Proteins vary considerably in their charges and, consequently, in their pI values (pH at which their charge is zero). This can be exploited to separate proteins in a mixture. Separating proteins by isoelectric focusing requires establishment of a pH gradient in a tube containing an acrylamide gel matrix. The pore size of the gel is adjusted to be large, to reduce the effect of sieving based on size. Molecules to be separated are applied to the gel containing the pH gradient and an electric field is applied. Under these conditions, proteins will move according to their charge.
Positively charged molecules, for example, move towards the negative electrode, but since they are traveling through a pH gradient, as they pass through it, they reach a region where their charge is zero and, at that point, they stop moving. They are at that point attracted to neither the positive nor the negative electrode and are thus “focused” at their pI (Figure 8.18). Using isoelectric focusing, it is possible to separate proteins whose pI values differ by as little as 0.01 units.Figure 8.18 - Isoelectric focusing: A. At the start of the run; B. at the end of the run
2D gel electrophoresis
Both SDS-PAGE and isoelectric focusing are powerful techniques, but a clever combination of the two is a powerful tool of proteomics - the science of studying all of the proteins of a cell/tissue simultaneously. In 2-D gel electrophoresis, a lysate is first prepared from the cells of interest. The proteins in the lysate are separated first by their pI, through isoelectric focusing and then by size by SDS-PAGE.Figure 8.19 - Scheme for performing 2-D gel analysis. Image by Aleia Kim
The mixture of proteins is first applied to a tube or strip (Figure 8.19, Step 1) where isoelectric focusing is performed to separate the proteins by their pI values (Step 2). Next, as shown in the figure, the gel containing the proteins separated by their pIs is turned on its side and applied along the top of a polyacrylamide slab for SDS-PAGE to separate on the basis of size (Step 3). The proteins in the isoelectric focusing matrix are electrophoresed into the polyacrylamide gel and separated on the basis of size. The product of this analysis is a 2-D gel as shown in Figure 8.20.The power of 2-D gel electrophoresis is that virtually every protein in a cell can be separated and appear on the gel as a spot defined by its unique size and pI. In the figure, spots in the upper left correspond to large positively charged proteins, whereas those in the lower right are small negatively charged ones. Every spot on a 2-D gel can be eluted and identified by using high throughput mass spectrometry. This is particularly powerful when one compares protein profiles between different tissues or between control and treated samples of the same tissue.

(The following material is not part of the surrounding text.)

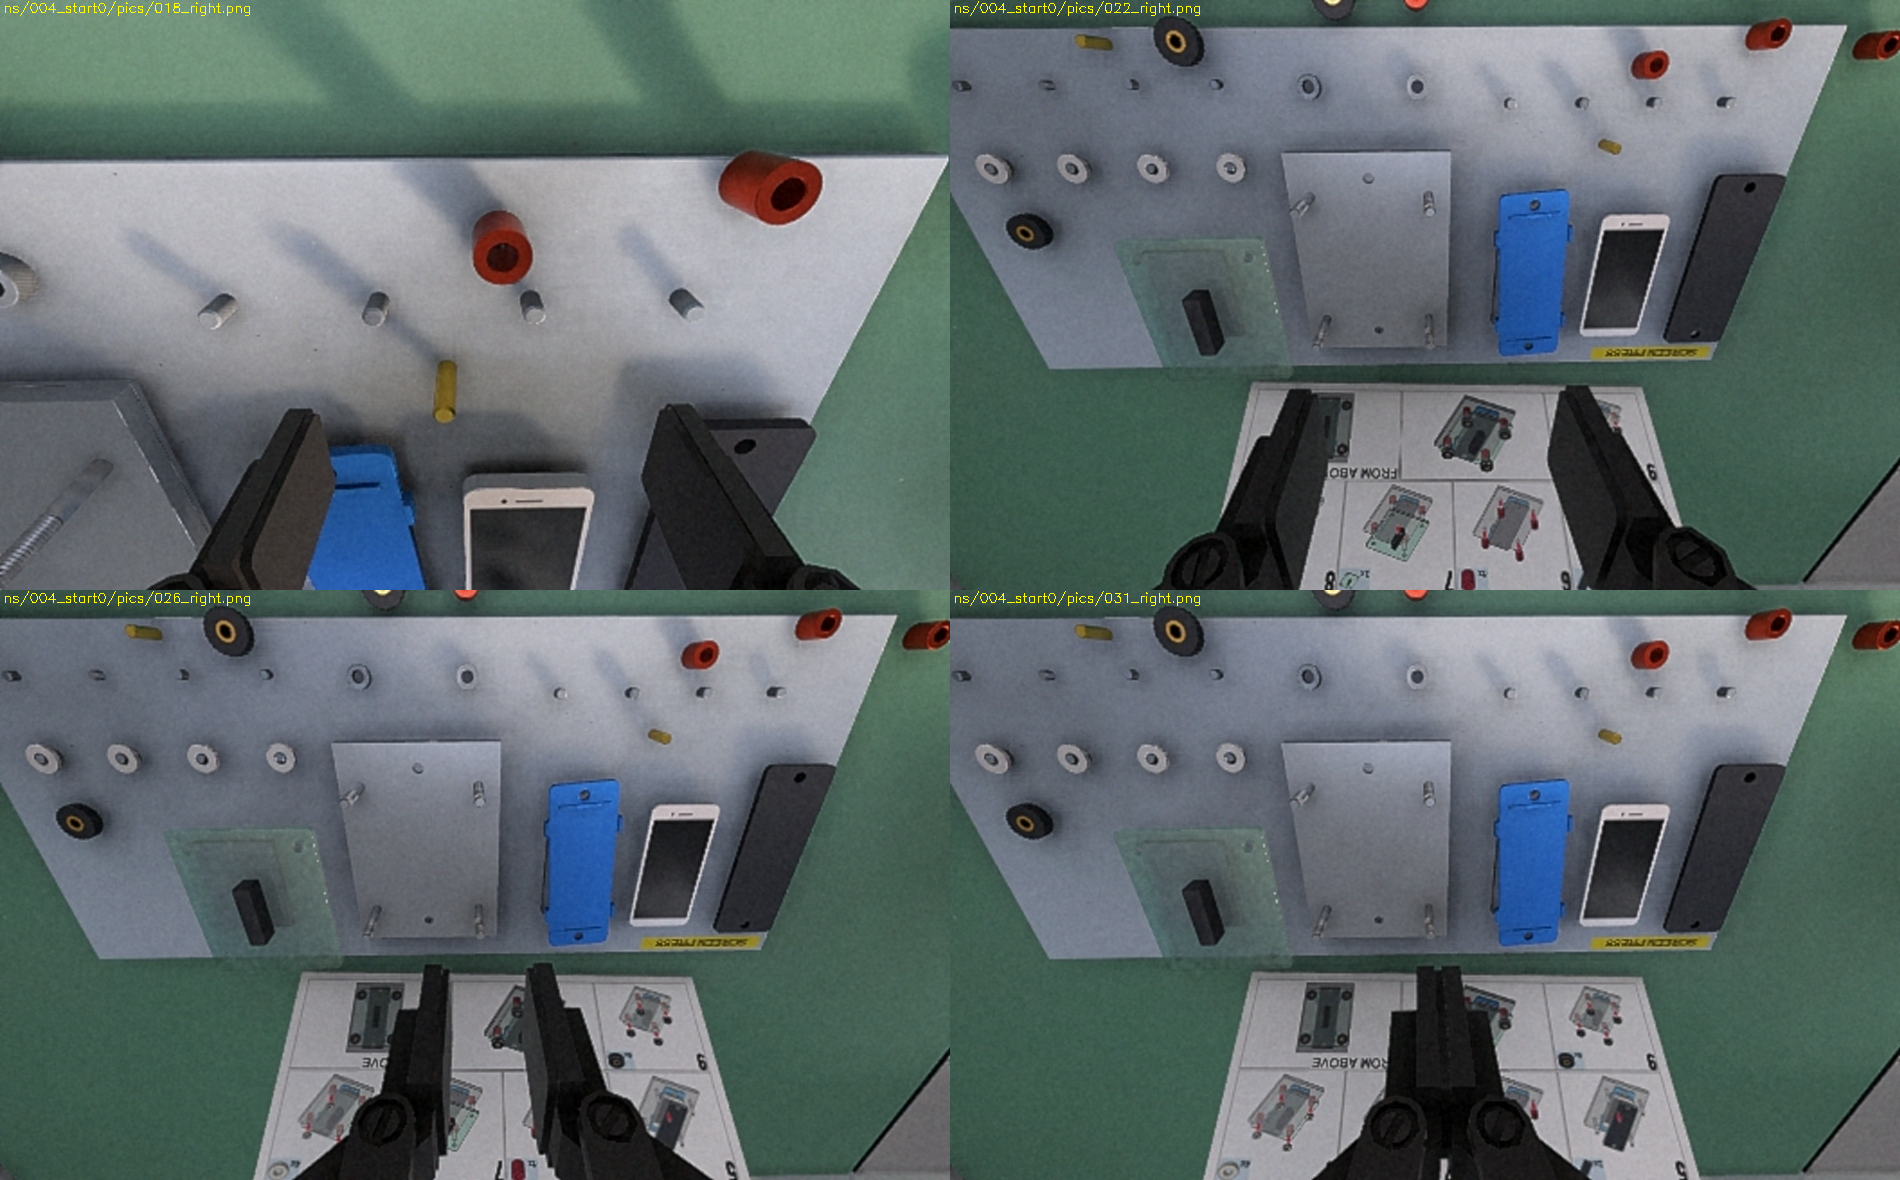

Figure 8.20 - Result of 2-D gel electrophoresis separation. Wikipedia
Protein profiles comparison
Comparison of 2-D gels of proteins from non-cancerous tissue and proteins from a cancerous tissue of the same type provides a quick identification of proteins whose level of expression differs between the two. Information such as this can be useful in designing treatments or in understanding the mechanism(s) by which the cancer develops.